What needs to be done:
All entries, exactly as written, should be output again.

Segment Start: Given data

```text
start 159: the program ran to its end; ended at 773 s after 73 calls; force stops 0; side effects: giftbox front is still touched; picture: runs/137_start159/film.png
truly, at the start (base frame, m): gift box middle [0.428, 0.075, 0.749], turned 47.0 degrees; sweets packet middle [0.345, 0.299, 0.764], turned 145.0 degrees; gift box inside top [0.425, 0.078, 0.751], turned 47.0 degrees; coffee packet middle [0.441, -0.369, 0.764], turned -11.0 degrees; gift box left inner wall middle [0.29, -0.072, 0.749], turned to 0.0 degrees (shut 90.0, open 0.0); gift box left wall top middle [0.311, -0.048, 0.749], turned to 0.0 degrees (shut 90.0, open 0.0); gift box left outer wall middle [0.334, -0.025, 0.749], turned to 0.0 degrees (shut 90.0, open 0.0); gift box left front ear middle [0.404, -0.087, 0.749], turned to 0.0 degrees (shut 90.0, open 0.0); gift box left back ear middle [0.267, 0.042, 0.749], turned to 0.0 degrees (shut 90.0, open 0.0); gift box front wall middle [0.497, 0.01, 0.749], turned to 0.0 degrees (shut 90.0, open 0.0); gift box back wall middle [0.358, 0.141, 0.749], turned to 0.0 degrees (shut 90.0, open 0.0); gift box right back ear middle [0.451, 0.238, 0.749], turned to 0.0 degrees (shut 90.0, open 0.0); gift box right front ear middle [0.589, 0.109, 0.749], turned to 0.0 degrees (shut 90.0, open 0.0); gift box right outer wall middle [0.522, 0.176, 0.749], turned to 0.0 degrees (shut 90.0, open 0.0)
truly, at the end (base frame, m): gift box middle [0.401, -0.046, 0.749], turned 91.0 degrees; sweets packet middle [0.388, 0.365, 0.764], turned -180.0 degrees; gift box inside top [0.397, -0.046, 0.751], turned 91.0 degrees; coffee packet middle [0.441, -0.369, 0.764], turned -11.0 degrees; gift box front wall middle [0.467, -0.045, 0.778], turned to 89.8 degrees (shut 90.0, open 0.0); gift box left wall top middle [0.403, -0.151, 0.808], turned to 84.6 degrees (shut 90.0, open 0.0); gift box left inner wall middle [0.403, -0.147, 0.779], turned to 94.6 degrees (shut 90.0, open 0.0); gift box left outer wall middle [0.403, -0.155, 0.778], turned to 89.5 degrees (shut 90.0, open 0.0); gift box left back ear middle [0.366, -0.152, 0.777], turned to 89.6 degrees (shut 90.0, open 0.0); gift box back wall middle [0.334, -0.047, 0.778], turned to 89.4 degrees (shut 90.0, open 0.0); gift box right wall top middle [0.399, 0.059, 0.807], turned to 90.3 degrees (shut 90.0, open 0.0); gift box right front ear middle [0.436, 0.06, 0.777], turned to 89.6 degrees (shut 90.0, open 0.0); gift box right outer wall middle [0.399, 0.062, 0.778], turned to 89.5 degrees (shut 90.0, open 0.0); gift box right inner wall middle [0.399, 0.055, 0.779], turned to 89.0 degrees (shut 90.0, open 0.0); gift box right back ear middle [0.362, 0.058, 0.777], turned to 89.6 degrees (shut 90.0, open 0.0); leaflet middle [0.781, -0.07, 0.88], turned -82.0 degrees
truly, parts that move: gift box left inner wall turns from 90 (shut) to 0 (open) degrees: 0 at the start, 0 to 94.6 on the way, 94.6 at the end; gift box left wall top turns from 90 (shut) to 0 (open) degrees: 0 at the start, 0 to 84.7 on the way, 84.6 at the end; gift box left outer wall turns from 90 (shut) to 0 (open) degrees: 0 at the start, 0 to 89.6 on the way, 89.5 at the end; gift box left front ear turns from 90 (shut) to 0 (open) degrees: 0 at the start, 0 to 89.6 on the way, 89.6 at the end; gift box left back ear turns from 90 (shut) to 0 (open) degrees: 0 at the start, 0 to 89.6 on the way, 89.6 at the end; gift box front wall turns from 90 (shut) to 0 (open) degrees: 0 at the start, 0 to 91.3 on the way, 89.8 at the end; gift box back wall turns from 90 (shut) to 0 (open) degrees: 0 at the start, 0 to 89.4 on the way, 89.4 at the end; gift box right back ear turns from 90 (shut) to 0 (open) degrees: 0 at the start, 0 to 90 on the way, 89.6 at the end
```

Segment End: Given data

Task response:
```text
start 159: the program ran to its end; ended at 773 s after 73 calls; force stops 0; side effects: giftbox front is still touched; picture: runs/137_start159/film.png
truly, at the start (base frame, m): gift box middle [0.428, 0.075, 0.749], turned 47.0 degrees; sweets packet middle [0.345, 0.299, 0.764], turned 145.0 degrees; gift box inside top [0.425, 0.078, 0.751], turned 47.0 degrees; coffee packet middle [0.441, -0.369, 0.764], turned -11.0 degrees; gift box left inner wall middle [0.29, -0.072, 0.749], turned to 0.0 degrees (shut 90.0, open 0.0); gift box left wall top middle [0.311, -0.048, 0.749], turned to 0.0 degrees (shut 90.0, open 0.0); gift box left outer wall middle [0.334, -0.025, 0.749], turned to 0.0 degrees (shut 90.0, open 0.0); gift box left front ear middle [0.404, -0.087, 0.749], turned to 0.0 degrees (shut 90.0, open 0.0); gift box left back ear middle [0.267, 0.042, 0.749], turned to 0.0 degrees (shut 90.0, open 0.0); gift box front wall middle [0.497, 0.01, 0.749], turned to 0.0 degrees (shut 90.0, open 0.0); gift box back wall middle [0.358, 0.141, 0.749], turned to 0.0 degrees (shut 90.0, open 0.0); gift box right back ear middle [0.451, 0.238, 0.749], turned to 0.0 degrees (shut 90.0, open 0.0); gift box right front ear middle [0.589, 0.109, 0.749], turned to 0.0 degrees (shut 90.0, open 0.0); gift box right outer wall middle [0.522, 0.176, 0.749], turned to 0.0 degrees (shut 90.0, open 0.0)
truly, at the end (base frame, m): gift box middle [0.401, -0.046, 0.749], turned 91.0 degrees; sweets packet middle [0.388, 0.365, 0.764], turned -180.0 degrees; gift box inside top [0.397, -0.046, 0.751], turned 91.0 degrees; coffee packet middle [0.441, -0.369, 0.764], turned -11.0 degrees; gift box front wall middle [0.467, -0.045, 0.778], turned to 89.8 degrees (shut 90.0, open 0.0); gift box left wall top middle [0.403, -0.151, 0.808], turned to 84.6 degrees (shut 90.0, open 0.0); gift box left inner wall middle [0.403, -0.147, 0.779], turned to 94.6 degrees (shut 90.0, open 0.0); gift box left outer wall middle [0.403, -0.155, 0.778], turned to 89.5 degrees (shut 90.0, open 0.0); gift box left back ear middle [0.366, -0.152, 0.777], turned to 89.6 degrees (shut 90.0, open 0.0); gift box back wall middle [0.334, -0.047, 0.778], turned to 89.4 degrees (shut 90.0, open 0.0); gift box right wall top middle [0.399, 0.059, 0.807], turned to 90.3 degrees (shut 90.0, open 0.0); gift box right front ear middle [0.436, 0.06, 0.777], turned to 89.6 degrees (shut 90.0, open 0.0); gift box right outer wall middle [0.399, 0.062, 0.778], turned to 89.5 degrees (shut 90.0, open 0.0); gift box right inner wall middle [0.399, 0.055, 0.779], turned to 89.0 degrees (shut 90.0, open 0.0); gift box right back ear middle [0.362, 0.058, 0.777], turned to 89.6 degrees (shut 90.0, open 0.0); leaflet middle [0.781, -0.07, 0.88], turned -82.0 degrees
truly, parts that move: gift box left inner wall turns from 90 (shut) to 0 (open) degrees: 0 at the start, 0 to 94.6 on the way, 94.6 at the end; gift box left wall top turns from 90 (shut) to 0 (open) degrees: 0 at the start, 0 to 84.7 on the way, 84.6 at the end; gift box left outer wall turns from 90 (shut) to 0 (open) degrees: 0 at the start, 0 to 89.6 on the way, 89.5 at the end; gift box left front ear turns from 90 (shut) to 0 (open) degrees: 0 at the start, 0 to 89.6 on the way, 89.6 at the end; gift box left back ear turns from 90 (shut) to 0 (open) degrees: 0 at the start, 0 to 89.6 on the way, 89.6 at the end; gift box front wall turns from 90 (shut) to 0 (open) degrees: 0 at the start, 0 to 91.3 on the way, 89.8 at the end; gift box back wall turns from 90 (shut) to 0 (open) degrees: 0 at the start, 0 to 89.4 on the way, 89.4 at the end; gift box right back ear turns from 90 (shut) to 0 (open) degrees: 0 at the start, 0 to 90 on the way, 89.6 at the end
```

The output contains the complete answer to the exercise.